What can be said about the partial sums of a complex-valued completely multiplicative function, let's say bounded by 1 in absolute value, if its Dirichlet series has an essential singularity?

As a concrete example, consider the completely multiplicative function defined by $f(p)=i$ for all primes $p$. The Dirichlet series of this function has the Euler product $$L(s,f)=\prod_p \left(1-\frac{i}{p^s}\right)^{-1},$$ and by taking logs, we see that $$\log L(s,f) = -\sum_p \log\left(1-\frac{i}{p^s}\right) = i \sum_p \frac{1}{p^s} + O(1) = i\log\left(\frac{1}{s-1}\right)+\theta(s),$$ where $\theta(s)$ is analytic if $\Re(s)\geq 1$. By taking the limit as $s\to 1$ in this right half-plane, we see that the argument of $L(s,f)$ goes to infinity while its absolute value converges to something non-zero (at least along the real axis), whence $L(s,f)$ has an essential singularity at $s=1$. Standard Dirichlet series techniques (Perron's formula, for example) let us say that the partial sums of $f$, $$S_f(x):=\sum_{n\leq x} f(n),$$ are not $O(x^{1-\epsilon})$ for any $\epsilon>0$, but to my knowledge, this is the best these techniques can achieve. By using a quantitative version of Halasz's theorem, I imagine it should be possible to show that $$S_f(x) \ll x \frac{\log\log^A x}{\log x}$$ for some $A\geq 1$. This bound is pretty good, in that it achieves quantitative savings over the trivial bound $O(x)$, but I have no idea if it is the truth in some sense, and it's also easy to imagine situations in which using Halasz's theorem is not feasible (essentially, $f(p)=i$ is a nice, consistent choice).
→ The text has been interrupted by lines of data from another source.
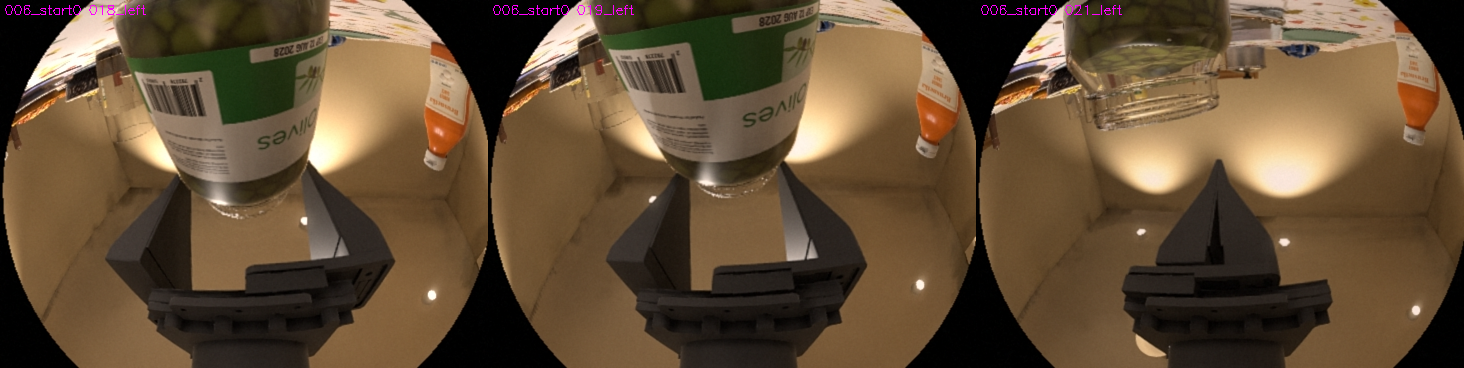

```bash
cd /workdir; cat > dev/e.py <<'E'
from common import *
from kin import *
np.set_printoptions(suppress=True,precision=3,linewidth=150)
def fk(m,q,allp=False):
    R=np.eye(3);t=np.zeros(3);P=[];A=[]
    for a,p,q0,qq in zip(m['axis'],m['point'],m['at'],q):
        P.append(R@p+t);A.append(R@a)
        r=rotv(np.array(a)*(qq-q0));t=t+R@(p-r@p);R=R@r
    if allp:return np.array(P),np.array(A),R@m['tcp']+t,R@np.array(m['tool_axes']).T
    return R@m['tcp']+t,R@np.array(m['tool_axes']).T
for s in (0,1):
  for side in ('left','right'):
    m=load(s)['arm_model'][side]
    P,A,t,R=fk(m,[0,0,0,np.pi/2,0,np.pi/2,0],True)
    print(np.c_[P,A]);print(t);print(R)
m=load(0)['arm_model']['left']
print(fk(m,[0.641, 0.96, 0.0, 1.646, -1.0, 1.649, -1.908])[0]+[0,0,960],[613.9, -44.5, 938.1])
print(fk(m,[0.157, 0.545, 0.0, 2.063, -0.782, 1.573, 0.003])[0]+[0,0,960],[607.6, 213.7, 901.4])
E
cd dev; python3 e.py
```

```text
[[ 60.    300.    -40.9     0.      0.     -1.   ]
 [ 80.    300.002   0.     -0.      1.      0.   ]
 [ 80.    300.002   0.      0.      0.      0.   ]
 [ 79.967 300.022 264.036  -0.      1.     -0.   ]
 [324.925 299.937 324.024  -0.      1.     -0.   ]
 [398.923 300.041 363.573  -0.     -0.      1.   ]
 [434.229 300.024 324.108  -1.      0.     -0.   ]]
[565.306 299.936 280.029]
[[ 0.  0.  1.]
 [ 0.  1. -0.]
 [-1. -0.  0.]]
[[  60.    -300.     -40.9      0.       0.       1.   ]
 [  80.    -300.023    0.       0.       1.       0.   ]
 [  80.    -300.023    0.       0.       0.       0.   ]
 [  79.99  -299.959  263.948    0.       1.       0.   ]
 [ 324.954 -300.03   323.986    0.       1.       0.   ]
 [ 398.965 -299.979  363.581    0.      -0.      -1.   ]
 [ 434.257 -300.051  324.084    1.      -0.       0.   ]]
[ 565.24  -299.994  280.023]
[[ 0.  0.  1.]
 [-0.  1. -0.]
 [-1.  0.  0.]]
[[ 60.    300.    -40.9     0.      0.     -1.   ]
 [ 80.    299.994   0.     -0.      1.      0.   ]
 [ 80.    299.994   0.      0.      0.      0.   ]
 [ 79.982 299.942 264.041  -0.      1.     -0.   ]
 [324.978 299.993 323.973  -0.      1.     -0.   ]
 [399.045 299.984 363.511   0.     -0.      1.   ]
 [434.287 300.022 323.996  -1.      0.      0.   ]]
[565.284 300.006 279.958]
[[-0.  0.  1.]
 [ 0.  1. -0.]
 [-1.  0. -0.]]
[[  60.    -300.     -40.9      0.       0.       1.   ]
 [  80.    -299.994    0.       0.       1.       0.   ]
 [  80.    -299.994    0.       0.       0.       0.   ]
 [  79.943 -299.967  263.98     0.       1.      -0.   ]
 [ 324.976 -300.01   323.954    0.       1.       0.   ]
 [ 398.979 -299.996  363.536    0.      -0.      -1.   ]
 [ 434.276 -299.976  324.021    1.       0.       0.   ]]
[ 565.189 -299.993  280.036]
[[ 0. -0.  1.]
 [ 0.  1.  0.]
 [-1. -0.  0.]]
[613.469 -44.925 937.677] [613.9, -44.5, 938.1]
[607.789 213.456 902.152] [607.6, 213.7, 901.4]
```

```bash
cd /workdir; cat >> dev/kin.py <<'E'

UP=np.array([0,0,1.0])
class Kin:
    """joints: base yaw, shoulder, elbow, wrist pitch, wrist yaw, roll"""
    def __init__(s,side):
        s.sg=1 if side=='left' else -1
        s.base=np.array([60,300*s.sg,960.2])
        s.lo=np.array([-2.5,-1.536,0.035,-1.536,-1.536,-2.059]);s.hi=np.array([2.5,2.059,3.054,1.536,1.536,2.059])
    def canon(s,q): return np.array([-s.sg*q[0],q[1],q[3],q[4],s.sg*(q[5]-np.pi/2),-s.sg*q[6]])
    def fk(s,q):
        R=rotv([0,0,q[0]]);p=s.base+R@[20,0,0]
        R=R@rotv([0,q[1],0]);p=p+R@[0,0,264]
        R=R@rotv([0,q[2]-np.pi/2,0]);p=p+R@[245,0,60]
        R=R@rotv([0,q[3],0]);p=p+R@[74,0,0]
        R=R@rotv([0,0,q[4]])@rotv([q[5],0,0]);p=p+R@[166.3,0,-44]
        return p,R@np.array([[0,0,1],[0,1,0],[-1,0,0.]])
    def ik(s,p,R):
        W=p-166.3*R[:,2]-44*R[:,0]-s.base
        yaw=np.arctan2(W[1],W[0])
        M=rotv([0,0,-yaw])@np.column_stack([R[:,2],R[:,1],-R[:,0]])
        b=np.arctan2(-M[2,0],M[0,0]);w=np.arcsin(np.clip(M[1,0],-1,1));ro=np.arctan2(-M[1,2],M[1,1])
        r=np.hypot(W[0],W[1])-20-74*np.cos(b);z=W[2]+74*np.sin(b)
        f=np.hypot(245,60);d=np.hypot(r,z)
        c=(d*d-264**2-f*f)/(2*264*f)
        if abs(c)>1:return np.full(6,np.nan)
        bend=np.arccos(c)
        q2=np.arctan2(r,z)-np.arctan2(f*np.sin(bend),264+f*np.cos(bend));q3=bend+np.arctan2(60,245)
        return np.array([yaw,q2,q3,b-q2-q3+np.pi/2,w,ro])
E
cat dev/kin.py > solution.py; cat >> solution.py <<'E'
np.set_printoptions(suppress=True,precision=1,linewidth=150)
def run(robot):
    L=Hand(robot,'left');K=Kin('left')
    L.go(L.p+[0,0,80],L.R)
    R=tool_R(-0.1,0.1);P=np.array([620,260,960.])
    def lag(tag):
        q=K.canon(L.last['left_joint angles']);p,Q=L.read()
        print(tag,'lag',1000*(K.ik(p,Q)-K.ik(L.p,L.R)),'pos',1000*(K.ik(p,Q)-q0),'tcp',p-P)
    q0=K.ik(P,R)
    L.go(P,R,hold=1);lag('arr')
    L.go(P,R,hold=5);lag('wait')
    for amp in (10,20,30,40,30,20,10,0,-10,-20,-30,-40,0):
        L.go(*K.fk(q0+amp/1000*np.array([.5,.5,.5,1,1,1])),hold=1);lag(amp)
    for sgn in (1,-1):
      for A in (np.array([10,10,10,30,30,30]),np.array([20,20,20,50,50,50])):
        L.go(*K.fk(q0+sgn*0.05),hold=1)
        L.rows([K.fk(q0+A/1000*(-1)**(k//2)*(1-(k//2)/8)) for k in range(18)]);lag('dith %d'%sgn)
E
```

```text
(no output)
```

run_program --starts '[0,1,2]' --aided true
My question is this: What can be said about $S_f(x)$? Are there good lower bounds for it? Is there a way, even heuristically, to determine its order of magnitude, or even just to get better upper bounds? More generally, are there techniques other than the standard Dirichlet series approach and Halasz's theorem to get good upper bounds on partial sums of such functions?